Adore Adorno No More
By Flannery Wilson
INT. A CLUTTERED HOME OFFICE.
Art critic THEODOR ADORNO sits at his desk. His wife BETSY, a nice old woman, pops in to check on him.
BETSY: Better today, Theo?
ADORNO (in German accent, annoyed): Am I better today. Of course not. It is barbaric to write poetry after Aufschwitz. The world is an uglier place now.
BETSY: Maybe you should stop saying that, dear. The war is over. (changing the subject) Is that desk chair still hurting your back?
ADORNO: Is it hurting my back. Yes Betsy. It is gnawing a hole into my spine and my buttocks are on fire. This desk chair is barbaric. After this desk chair, there can be no Auschwitz.
BETSY: That’s nice, Theo. Honey, would you like your Frosted Flakes this morning?

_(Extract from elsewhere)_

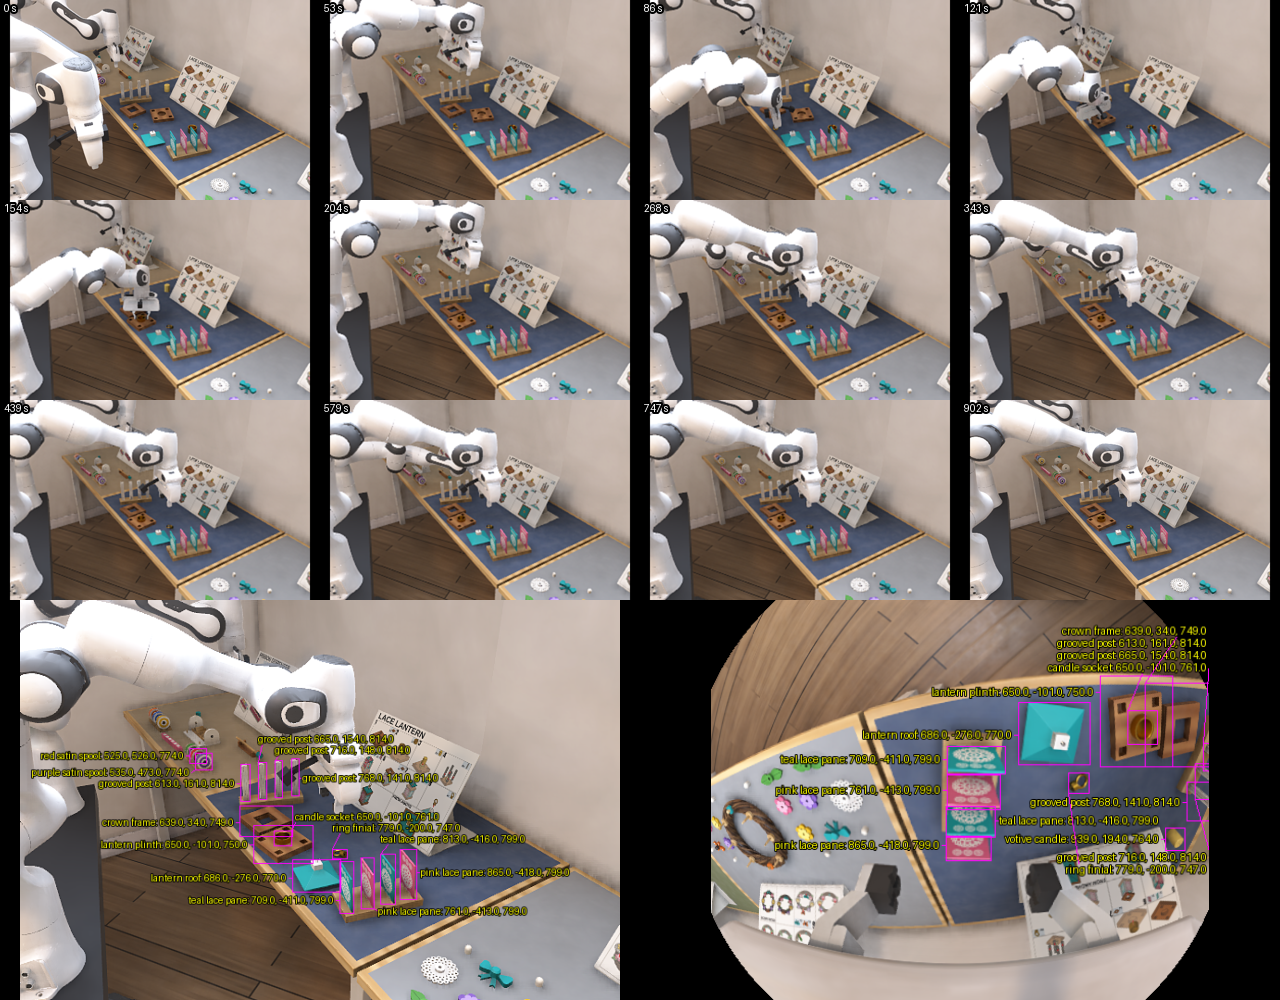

ADORNO: Would I like my Frosted Flakes. Yes, Betsy. Yes.
A few minutes later. Adorno eats his cereal. Suddenly, he screams.
ADORNO (upset): Betsy! Come here woman! The flake chipped my tooth! That flake…it’s…barbaric!
BETSY: Now, Theo. We’ve spoken about this. Remember how we had that conversation with the nurse-lady from the Screws-Loose Asylum?
Adorno shakes his head vigorously.
BETSY: We all agreed that you need to suppress your uncontrollable urges.
ADORNO: I never agreed to —
BETSY: “Words can be hurtful…” come on, say it with me Theo, “so we must not use human tragedy…”
ADORNO: Oh, shut up Betsy!
BETSY: “…to justify our art criticism.”
Adorno mutters in German.
ADORNO: Ok, Betsy. I promise not to compare ‘the Holocaust’ to every little thing that bothers me.
BETSY: Danke, Theo. I really think this is best for everyone.
ADORNO: But you must understand that I am not insane nor do I have Tourette syndrome. So please fire that pathetic excuse for a nurse.
Betsy is quiet for a moment.
BETSY (changing the subject): So what are you writing about now, meine liebe?
ADORNO: Oh…nothing important, Betsy. Why don’t you just go into the other room for a bit? Work on some of your godforsaken women’s puzzles or whatever.
BETSY: Nothing important, Theo? Well then why have you taken the pages in you typewriter and placed them in a pile labeled “must finish immediately”?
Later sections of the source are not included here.